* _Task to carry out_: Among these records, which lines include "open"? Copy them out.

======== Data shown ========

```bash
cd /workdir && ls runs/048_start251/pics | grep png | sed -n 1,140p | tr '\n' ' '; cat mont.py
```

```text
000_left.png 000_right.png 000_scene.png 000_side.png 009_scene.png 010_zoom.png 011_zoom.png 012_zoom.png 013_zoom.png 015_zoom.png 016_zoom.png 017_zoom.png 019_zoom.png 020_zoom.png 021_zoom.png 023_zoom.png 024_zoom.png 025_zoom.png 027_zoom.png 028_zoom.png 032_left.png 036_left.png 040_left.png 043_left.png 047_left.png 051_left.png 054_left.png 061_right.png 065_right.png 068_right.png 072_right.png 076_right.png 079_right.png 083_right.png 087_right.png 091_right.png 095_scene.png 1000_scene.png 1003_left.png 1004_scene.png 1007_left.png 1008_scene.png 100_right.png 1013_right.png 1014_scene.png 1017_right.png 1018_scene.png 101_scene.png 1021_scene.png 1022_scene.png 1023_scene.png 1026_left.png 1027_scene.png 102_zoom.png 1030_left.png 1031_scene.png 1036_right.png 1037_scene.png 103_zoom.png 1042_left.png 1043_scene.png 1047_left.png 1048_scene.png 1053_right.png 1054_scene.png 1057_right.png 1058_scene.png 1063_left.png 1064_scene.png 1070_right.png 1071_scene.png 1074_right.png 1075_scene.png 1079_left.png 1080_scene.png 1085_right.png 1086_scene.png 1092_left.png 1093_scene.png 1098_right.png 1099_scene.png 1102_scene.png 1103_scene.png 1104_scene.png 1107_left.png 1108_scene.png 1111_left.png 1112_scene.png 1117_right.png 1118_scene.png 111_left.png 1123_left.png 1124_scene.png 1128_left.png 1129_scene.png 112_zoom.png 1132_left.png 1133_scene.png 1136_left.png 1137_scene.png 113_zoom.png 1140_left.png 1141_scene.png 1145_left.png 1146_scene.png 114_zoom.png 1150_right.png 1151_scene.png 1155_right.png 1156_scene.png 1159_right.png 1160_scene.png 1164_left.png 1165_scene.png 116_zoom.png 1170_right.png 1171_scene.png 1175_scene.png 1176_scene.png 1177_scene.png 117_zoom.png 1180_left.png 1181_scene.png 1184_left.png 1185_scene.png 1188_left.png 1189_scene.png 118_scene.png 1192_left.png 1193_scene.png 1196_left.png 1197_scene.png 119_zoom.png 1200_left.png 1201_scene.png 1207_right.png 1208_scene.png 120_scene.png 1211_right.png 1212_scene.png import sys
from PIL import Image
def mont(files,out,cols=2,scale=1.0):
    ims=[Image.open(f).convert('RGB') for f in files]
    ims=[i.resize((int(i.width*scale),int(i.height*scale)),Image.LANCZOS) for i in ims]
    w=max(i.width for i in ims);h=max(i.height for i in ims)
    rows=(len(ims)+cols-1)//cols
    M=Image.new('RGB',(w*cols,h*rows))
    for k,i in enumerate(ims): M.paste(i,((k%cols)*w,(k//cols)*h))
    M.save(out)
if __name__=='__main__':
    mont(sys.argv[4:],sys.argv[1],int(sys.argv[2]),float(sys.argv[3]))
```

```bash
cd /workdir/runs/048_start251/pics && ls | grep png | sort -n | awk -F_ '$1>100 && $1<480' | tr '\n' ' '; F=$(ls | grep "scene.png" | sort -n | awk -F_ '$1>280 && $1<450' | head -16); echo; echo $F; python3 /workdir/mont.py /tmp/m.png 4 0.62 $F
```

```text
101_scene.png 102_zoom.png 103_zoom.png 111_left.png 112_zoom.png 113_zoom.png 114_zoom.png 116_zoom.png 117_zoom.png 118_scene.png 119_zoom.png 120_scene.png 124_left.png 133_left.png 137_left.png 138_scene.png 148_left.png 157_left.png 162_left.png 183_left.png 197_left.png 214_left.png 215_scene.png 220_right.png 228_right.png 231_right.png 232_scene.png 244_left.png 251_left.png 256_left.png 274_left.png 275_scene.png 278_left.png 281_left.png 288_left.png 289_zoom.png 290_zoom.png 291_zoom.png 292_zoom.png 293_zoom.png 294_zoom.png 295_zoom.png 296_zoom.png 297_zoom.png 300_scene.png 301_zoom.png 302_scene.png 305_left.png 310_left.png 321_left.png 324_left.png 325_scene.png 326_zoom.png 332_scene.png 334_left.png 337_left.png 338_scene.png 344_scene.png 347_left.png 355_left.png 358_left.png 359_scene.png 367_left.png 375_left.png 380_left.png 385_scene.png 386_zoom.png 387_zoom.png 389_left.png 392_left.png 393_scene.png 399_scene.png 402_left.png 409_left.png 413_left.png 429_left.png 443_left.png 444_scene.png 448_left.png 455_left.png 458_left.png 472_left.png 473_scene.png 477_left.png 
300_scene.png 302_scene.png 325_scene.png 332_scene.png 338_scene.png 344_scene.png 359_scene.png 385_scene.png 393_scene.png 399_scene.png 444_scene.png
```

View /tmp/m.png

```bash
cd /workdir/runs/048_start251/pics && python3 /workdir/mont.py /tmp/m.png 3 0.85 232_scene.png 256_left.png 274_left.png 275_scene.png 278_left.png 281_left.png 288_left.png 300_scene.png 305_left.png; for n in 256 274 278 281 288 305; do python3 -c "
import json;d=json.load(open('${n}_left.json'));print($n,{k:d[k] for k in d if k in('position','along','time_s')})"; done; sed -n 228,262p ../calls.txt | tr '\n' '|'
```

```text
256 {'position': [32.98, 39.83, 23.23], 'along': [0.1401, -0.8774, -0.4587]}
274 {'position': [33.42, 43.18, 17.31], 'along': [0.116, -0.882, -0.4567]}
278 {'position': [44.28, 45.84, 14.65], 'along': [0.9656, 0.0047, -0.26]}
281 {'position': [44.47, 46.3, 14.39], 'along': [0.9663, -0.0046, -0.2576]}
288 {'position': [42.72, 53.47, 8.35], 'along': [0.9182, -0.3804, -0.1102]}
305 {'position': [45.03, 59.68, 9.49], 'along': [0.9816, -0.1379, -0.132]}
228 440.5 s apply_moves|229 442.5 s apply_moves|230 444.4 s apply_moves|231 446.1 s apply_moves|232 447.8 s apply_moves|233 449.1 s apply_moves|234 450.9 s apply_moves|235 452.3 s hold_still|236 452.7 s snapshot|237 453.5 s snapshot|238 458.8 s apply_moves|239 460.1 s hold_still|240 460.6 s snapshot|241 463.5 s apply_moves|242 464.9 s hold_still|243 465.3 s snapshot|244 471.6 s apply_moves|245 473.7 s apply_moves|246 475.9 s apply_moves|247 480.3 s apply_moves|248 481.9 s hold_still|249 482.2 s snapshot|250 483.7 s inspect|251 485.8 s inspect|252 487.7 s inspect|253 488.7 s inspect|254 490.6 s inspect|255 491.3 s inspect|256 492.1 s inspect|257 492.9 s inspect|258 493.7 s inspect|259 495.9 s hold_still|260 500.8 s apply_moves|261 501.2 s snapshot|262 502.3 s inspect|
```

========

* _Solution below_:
    ims=[Image.open(f).convert('RGB') for f in files]
import json;d=json.load(open('${n}_left.json'));print($n,{k:d[k] for k in d if k in('position','along','time_s')})"; done; sed -n 228,262p ../calls.txt | tr '\n' '|'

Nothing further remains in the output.